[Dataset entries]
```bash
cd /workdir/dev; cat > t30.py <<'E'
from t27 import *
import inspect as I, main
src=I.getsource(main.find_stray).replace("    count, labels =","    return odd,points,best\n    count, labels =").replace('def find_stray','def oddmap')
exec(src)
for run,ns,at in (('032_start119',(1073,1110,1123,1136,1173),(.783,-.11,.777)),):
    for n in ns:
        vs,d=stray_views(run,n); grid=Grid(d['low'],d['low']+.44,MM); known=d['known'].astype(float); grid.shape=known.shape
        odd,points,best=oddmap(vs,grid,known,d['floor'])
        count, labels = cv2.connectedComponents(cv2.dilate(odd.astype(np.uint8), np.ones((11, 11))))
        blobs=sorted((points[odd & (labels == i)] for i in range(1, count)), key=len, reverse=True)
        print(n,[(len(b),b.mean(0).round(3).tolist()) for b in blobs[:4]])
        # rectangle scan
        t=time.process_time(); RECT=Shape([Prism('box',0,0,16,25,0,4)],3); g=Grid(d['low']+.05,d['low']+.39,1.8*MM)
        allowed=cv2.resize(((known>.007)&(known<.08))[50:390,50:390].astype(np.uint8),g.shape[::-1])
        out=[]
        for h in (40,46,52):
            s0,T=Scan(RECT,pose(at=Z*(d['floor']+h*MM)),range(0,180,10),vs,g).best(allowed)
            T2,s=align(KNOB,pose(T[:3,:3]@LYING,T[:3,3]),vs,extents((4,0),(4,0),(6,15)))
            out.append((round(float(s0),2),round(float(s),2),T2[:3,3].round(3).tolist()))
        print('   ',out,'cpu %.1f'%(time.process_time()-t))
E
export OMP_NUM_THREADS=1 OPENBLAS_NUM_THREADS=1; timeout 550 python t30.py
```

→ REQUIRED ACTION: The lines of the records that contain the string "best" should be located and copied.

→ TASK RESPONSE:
src=I.getsource(main.find_stray).replace("    count, labels =","    return odd,points,best\n    count, labels =").replace('def find_stray','def oddmap')
        odd,points,best=oddmap(vs,grid,known,d['floor'])
            s0,T=Scan(RECT,pose(at=Z*(d['floor']+h*MM)),range(0,180,10),vs,g).best(allowed)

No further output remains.